Sociedade de Pesquisa em Vida Selvagem e Educação Ambiental – SPVS

O Mar Sem Fim conversou com Clóvis Borges, formado em Medicina Veterinária, com mestrado em Zoologia, e diretor da Sociedade de Pesquisa em Vida Selvagem e Educação Ambiental SPVS, uma ONG do Paraná com 40 anos de bons serviços prestados.

Para Clóvis, ‘São Paulo refugou da ideia no Lagamar. Entretanto, o Governo do Paraná com seu Projeto de Lei vai gerar um enorme enfraquecimento do licenciamento, inclusive tirando o Ibama de processos que hoje ele é obrigado a dar parecer. Isso mostra as intenções do governo. A intenção é licenciar sem ter muito problema’.

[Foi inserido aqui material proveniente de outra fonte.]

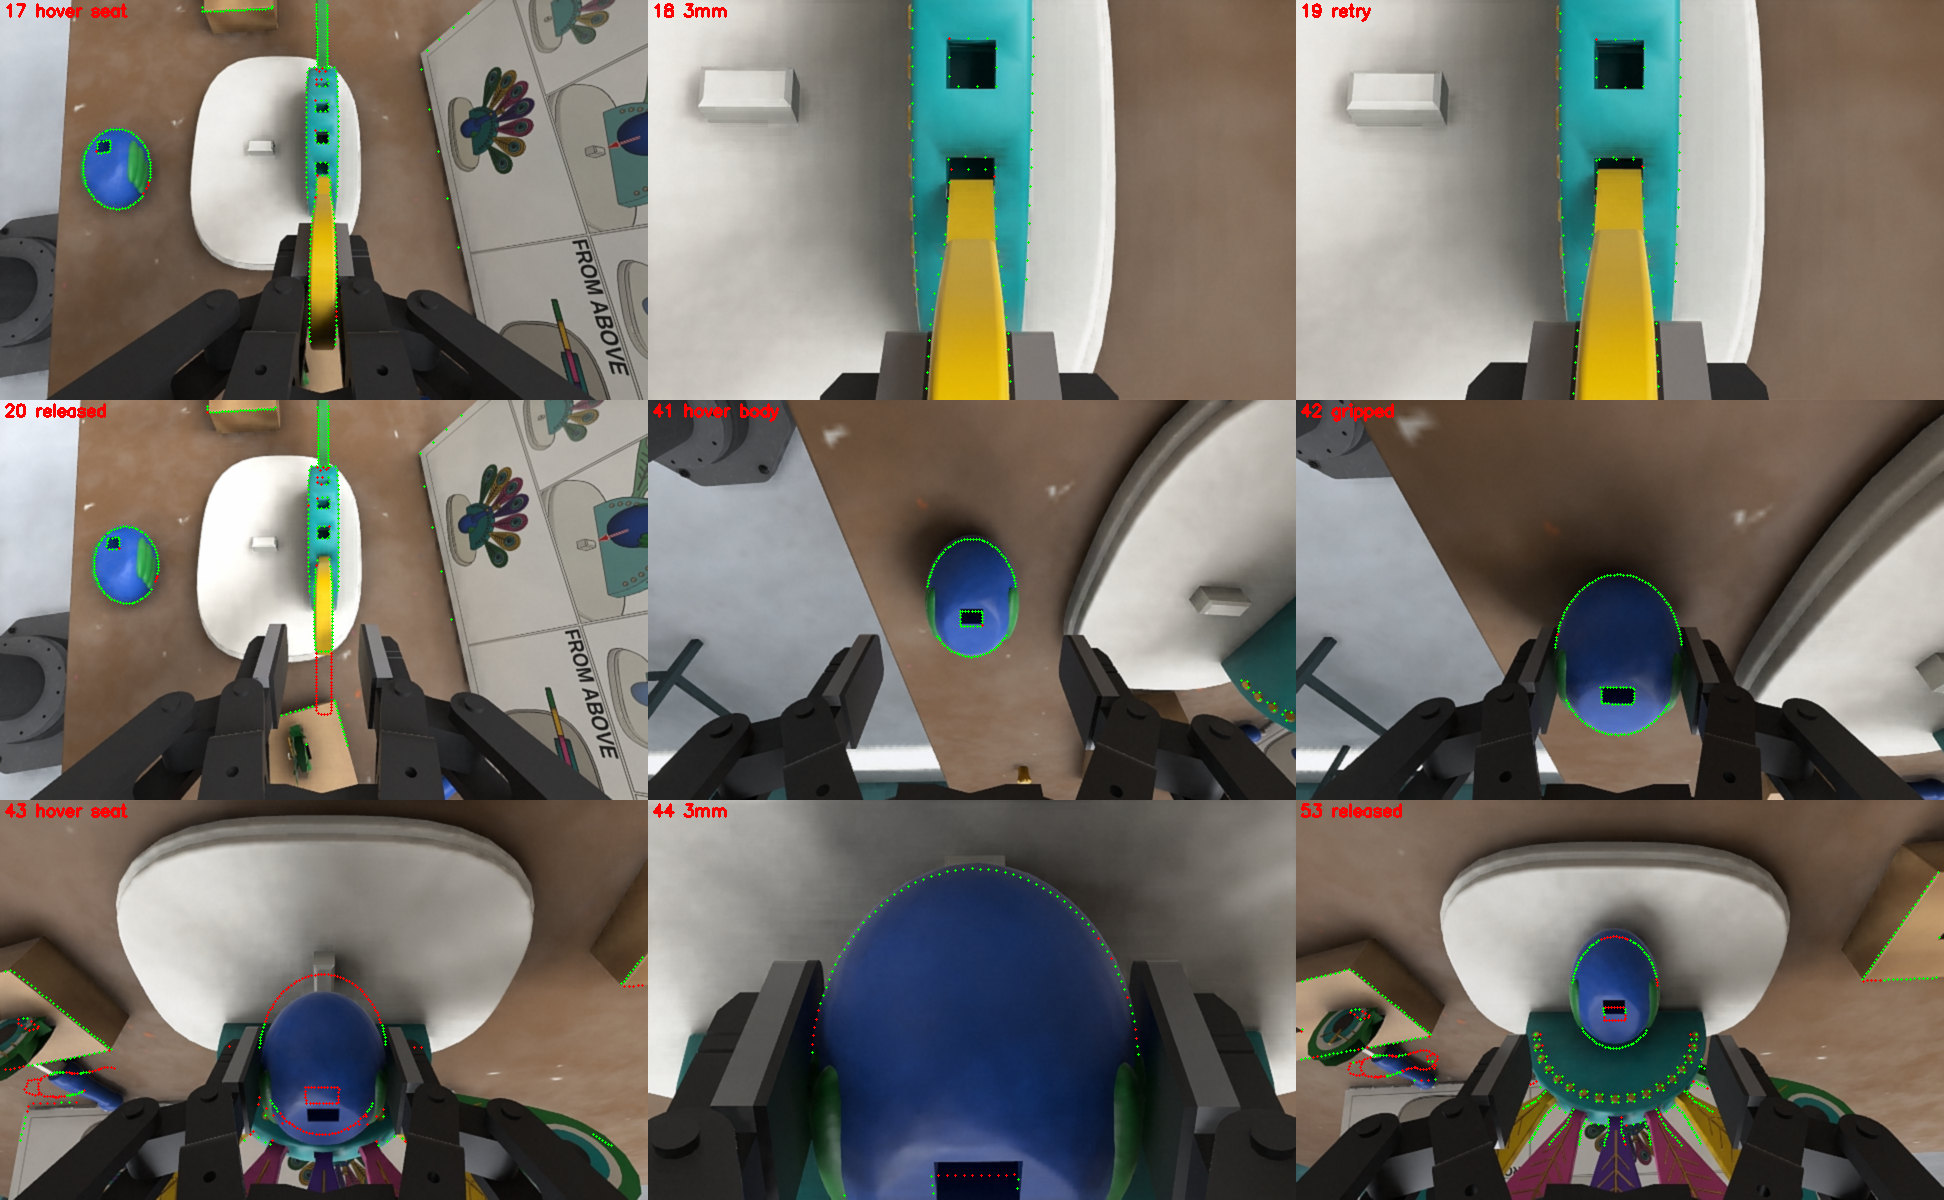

‘A questão do crivo, do norteamento técnico, da isenção para poder dizer não, não faz parte das políticas daqui. No entanto, João, acho que o tema deu uma esfriada. Mas há um documento da Justiça que mostra que as comunidades, especialmente o grupo MOPEAR – Movimento dos Pescadores Artesanais do Litoral do Paraná – age com duas frentes. Pede apoio, socorro para todos que moram na região porque o Canal do Varadouro será aprofundado, vão invadir nossa região’. 

‘Contudo, na hora de ajudar o ICMBio e referendar o Plano de Manejo do Parque Nacional do Superagui, feito com consulta popular, de forma séria e consistente, eles fazem óbices. Querem voltar a discutir o Plano de Manejo. Este é outro assunto, mas serve para mostrar a complexidade de somar forças. Como é difícil juntar instituições em cima de objetivos comuns se elas às vezes se comportam de forma positiva de um lado, mas por trás continuam a criar hostilidades e demonstrar desacordos, inclusive com a existência do Parque Nacional’.

Infelizmente, Clóvis tem toda a razão. Muitas vezes são as próprias instituições as criadoras de problemas, elas pensam mais em seus objetivos imediatos, que nas relevantes questões ambientais.